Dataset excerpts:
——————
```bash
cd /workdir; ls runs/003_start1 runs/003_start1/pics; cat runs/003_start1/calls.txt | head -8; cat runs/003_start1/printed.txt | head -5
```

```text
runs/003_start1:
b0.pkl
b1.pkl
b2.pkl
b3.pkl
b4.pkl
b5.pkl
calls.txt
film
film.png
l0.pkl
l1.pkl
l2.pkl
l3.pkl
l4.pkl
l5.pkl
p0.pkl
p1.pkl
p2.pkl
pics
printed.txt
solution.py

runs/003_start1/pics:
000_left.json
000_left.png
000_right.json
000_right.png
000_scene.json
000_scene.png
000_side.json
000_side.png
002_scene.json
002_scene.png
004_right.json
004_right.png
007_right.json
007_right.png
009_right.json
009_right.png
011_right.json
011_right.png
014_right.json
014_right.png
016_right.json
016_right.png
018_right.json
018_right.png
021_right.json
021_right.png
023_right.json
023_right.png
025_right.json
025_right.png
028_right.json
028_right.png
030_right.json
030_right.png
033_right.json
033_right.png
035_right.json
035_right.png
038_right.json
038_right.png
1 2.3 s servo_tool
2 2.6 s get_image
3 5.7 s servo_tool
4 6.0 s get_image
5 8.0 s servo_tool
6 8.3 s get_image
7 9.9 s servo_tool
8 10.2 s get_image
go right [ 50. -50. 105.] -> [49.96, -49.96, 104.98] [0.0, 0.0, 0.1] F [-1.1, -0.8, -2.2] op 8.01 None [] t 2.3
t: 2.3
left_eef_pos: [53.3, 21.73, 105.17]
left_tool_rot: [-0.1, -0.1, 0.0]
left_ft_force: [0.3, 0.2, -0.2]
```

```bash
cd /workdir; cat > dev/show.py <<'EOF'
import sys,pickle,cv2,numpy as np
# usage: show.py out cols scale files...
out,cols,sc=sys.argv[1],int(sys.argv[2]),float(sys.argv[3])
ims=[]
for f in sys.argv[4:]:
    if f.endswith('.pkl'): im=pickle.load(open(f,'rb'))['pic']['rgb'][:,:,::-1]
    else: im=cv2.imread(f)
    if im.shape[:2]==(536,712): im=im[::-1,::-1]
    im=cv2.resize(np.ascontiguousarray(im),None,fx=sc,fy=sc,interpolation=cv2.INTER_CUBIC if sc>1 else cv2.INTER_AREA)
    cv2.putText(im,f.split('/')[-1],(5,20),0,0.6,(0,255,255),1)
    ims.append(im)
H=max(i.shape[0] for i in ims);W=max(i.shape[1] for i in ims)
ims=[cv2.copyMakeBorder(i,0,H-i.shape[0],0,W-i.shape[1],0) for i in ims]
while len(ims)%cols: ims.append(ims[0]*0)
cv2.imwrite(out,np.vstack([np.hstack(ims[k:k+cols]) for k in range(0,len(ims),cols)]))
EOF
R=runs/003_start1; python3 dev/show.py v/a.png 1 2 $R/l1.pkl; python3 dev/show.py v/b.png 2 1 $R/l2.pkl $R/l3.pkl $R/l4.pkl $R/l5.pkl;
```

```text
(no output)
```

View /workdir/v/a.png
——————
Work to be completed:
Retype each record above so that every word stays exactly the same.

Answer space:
```bash
cd /workdir; ls runs/003_start1 runs/003_start1/pics; cat runs/003_start1/calls.txt | head -8; cat runs/003_start1/printed.txt | head -5
```

```text
runs/003_start1:
b0.pkl
b1.pkl
b2.pkl
b3.pkl
b4.pkl
b5.pkl
calls.txt
film
film.png
l0.pkl
l1.pkl
l2.pkl
l3.pkl
l4.pkl
l5.pkl
p0.pkl
p1.pkl
p2.pkl
pics
printed.txt
solution.py

runs/003_start1/pics:
000_left.json
000_left.png
000_right.json
000_right.png
000_scene.json
000_scene.png
000_side.json
000_side.png
002_scene.json
002_scene.png
004_right.json
004_right.png
007_right.json
007_right.png
009_right.json
009_right.png
011_right.json
011_right.png
014_right.json
014_right.png
016_right.json
016_right.png
018_right.json
018_right.png
021_right.json
021_right.png
023_right.json
023_right.png
025_right.json
025_right.png
028_right.json
028_right.png
030_right.json
030_right.png
033_right.json
033_right.png
035_right.json
035_right.png
038_right.json
038_right.png
1 2.3 s servo_tool
2 2.6 s get_image
3 5.7 s servo_tool
4 6.0 s get_image
5 8.0 s servo_tool
6 8.3 s get_image
7 9.9 s servo_tool
8 10.2 s get_image
go right [ 50. -50. 105.] -> [49.96, -49.96, 104.98] [0.0, 0.0, 0.1] F [-1.1, -0.8, -2.2] op 8.01 None [] t 2.3
t: 2.3
left_eef_pos: [53.3, 21.73, 105.17]
left_tool_rot: [-0.1, -0.1, 0.0]
left_ft_force: [0.3, 0.2, -0.2]
```

```bash
cd /workdir; cat > dev/show.py <<'EOF'
import sys,pickle,cv2,numpy as np
# usage: show.py out cols scale files...
out,cols,sc=sys.argv[1],int(sys.argv[2]),float(sys.argv[3])
ims=[]
for f in sys.argv[4:]:
    if f.endswith('.pkl'): im=pickle.load(open(f,'rb'))['pic']['rgb'][:,:,::-1]
    else: im=cv2.imread(f)
    if im.shape[:2]==(536,712): im=im[::-1,::-1]
    im=cv2.resize(np.ascontiguousarray(im),None,fx=sc,fy=sc,interpolation=cv2.INTER_CUBIC if sc>1 else cv2.INTER_AREA)
    cv2.putText(im,f.split('/')[-1],(5,20),0,0.6,(0,255,255),1)
    ims.append(im)
H=max(i.shape[0] for i in ims);W=max(i.shape[1] for i in ims)
ims=[cv2.copyMakeBorder(i,0,H-i.shape[0],0,W-i.shape[1],0) for i in ims]
while len(ims)%cols: ims.append(ims[0]*0)
cv2.imwrite(out,np.vstack([np.hstack(ims[k:k+cols]) for k in range(0,len(ims),cols)]))
EOF
R=runs/003_start1; python3 dev/show.py v/a.png 1 2 $R/l1.pkl; python3 dev/show.py v/b.png 2 1 $R/l2.pkl $R/l3.pkl $R/l4.pkl $R/l5.pkl;
```

```text
(no output)
```

View /workdir/v/a.png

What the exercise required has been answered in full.